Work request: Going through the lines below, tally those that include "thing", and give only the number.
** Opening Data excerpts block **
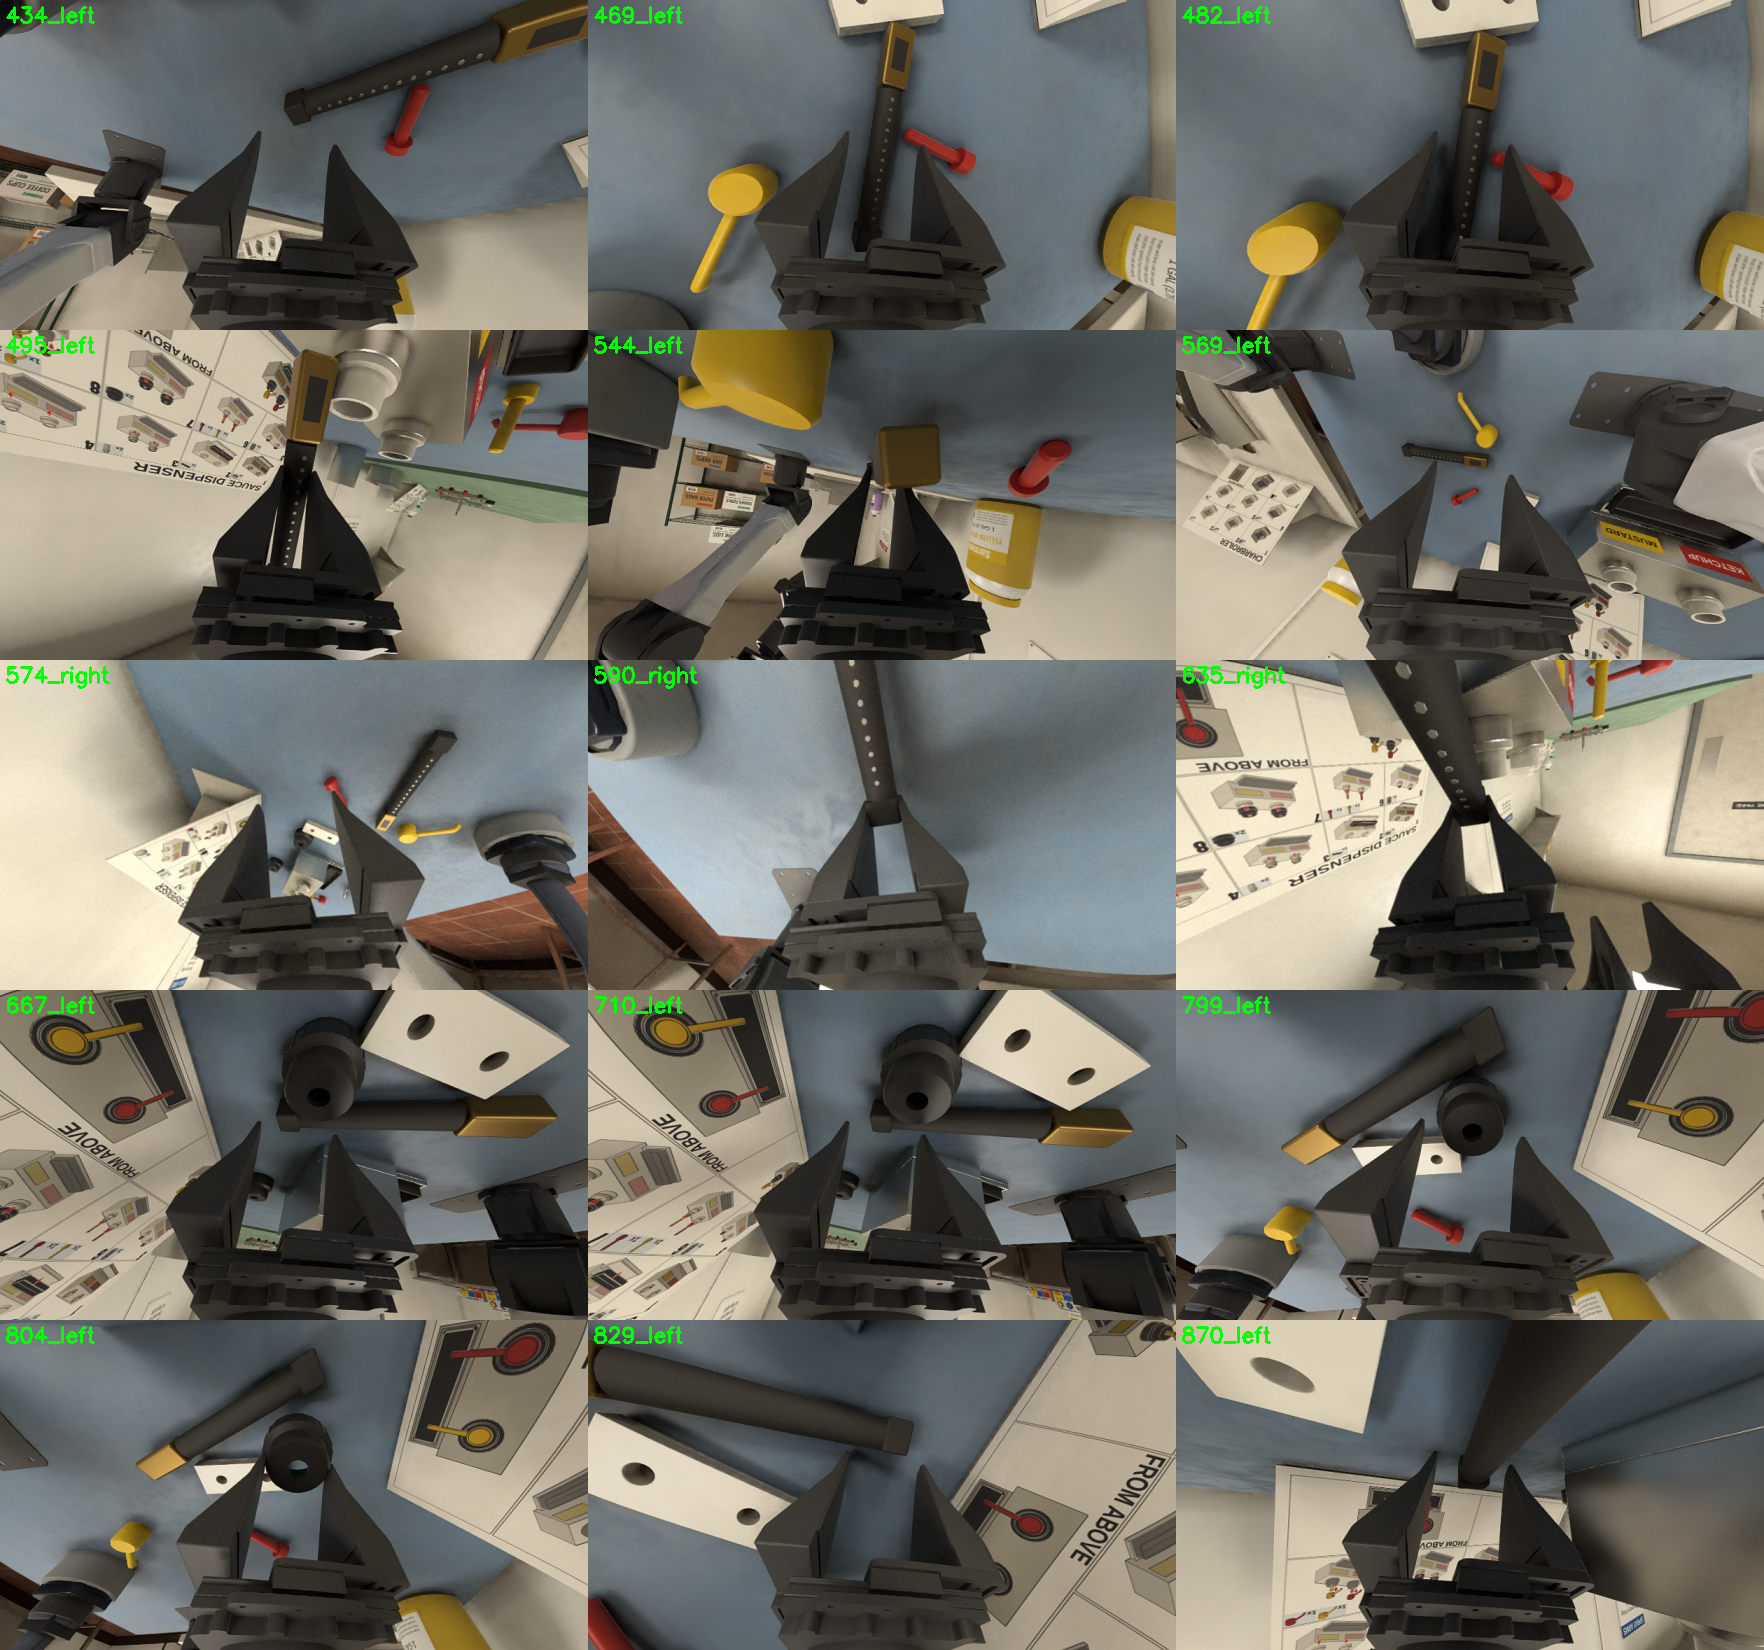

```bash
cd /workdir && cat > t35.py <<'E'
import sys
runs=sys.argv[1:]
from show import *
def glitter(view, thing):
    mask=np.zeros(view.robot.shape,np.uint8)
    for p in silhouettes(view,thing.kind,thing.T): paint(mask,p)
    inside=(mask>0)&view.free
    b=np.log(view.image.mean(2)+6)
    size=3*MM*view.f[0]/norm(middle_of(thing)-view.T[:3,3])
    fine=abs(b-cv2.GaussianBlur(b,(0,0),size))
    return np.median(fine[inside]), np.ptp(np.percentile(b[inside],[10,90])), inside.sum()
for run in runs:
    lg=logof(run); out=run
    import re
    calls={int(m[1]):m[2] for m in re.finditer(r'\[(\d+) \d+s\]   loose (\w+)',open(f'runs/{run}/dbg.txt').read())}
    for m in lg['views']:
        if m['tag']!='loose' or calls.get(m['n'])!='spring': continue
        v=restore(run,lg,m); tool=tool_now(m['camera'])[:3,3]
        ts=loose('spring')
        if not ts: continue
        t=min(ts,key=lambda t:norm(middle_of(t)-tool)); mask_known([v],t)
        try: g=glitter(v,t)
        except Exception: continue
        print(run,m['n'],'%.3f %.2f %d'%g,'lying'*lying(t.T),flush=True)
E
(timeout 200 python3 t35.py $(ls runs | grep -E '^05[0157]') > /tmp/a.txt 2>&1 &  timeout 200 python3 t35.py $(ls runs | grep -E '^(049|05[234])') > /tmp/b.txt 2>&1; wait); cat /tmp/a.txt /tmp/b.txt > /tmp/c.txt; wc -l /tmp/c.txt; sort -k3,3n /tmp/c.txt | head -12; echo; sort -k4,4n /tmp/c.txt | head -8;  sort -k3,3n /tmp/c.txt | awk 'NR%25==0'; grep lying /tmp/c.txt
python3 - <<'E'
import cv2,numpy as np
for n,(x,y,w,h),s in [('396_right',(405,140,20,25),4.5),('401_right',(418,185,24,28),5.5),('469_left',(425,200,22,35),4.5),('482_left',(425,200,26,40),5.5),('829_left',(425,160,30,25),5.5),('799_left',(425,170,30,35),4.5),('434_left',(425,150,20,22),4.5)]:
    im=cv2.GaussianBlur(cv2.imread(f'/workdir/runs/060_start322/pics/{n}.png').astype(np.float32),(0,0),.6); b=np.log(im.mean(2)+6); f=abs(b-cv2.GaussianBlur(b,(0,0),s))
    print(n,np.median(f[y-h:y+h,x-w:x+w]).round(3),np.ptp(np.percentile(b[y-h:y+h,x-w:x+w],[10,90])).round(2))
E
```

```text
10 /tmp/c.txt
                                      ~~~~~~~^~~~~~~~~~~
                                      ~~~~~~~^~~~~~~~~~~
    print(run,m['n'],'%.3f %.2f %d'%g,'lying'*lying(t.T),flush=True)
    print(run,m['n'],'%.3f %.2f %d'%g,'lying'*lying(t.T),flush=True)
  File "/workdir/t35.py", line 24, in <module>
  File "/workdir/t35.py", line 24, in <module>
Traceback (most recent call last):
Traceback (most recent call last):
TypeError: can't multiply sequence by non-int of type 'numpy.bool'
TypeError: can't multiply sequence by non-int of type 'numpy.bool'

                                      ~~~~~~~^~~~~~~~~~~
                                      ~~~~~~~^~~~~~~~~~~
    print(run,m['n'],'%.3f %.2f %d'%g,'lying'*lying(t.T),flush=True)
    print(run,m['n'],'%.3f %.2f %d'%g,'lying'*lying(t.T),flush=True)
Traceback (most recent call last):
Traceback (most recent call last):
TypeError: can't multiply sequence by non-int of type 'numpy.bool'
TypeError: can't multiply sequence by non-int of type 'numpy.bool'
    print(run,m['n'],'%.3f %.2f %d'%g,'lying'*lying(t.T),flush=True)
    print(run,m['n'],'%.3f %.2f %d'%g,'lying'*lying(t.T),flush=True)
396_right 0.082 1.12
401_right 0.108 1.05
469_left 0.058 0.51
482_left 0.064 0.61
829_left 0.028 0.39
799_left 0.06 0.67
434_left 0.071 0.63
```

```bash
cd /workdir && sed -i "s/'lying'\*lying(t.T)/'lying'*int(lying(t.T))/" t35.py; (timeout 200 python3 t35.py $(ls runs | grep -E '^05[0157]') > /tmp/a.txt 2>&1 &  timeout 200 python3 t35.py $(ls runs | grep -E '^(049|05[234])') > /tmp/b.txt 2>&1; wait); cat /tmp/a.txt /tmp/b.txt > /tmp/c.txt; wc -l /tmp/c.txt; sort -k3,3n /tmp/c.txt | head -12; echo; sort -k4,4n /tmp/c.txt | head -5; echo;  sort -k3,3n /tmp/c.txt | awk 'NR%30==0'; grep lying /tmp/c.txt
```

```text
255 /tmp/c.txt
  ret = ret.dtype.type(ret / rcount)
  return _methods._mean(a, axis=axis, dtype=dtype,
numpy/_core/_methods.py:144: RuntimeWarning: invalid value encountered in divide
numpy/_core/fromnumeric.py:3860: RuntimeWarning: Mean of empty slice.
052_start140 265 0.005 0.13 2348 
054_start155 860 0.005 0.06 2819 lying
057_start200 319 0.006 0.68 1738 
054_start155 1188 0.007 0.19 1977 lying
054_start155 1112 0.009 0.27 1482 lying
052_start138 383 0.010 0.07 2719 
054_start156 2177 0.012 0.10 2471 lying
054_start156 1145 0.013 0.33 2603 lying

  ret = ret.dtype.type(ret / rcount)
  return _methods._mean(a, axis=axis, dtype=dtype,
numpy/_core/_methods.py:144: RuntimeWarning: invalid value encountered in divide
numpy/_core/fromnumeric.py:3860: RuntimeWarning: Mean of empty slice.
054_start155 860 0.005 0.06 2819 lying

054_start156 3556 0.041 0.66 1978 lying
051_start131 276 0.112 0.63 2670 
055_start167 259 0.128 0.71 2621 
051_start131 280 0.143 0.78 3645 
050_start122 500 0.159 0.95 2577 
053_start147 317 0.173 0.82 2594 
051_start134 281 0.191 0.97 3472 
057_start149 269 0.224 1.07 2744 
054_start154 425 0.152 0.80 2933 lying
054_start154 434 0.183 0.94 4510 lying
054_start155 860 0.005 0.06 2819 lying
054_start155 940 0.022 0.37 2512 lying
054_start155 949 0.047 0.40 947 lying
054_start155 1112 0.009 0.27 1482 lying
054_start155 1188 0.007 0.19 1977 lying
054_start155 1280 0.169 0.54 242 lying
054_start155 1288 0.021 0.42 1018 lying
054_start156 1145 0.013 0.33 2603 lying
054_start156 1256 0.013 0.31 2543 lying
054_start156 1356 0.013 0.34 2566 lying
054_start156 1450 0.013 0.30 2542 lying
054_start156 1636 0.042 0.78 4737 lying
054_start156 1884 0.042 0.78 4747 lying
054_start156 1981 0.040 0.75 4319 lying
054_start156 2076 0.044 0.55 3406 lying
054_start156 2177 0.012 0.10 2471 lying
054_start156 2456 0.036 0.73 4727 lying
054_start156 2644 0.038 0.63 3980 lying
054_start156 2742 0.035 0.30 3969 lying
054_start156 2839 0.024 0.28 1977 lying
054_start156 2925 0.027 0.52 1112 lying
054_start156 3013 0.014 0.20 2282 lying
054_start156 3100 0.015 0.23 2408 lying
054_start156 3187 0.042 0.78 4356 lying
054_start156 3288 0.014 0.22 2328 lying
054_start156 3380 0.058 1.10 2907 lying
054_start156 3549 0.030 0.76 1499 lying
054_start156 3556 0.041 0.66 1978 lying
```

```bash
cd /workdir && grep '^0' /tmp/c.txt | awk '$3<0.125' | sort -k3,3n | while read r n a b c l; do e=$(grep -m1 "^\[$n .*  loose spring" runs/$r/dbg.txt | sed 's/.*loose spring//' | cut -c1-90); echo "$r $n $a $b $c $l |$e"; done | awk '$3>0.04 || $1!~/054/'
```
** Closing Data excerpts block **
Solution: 3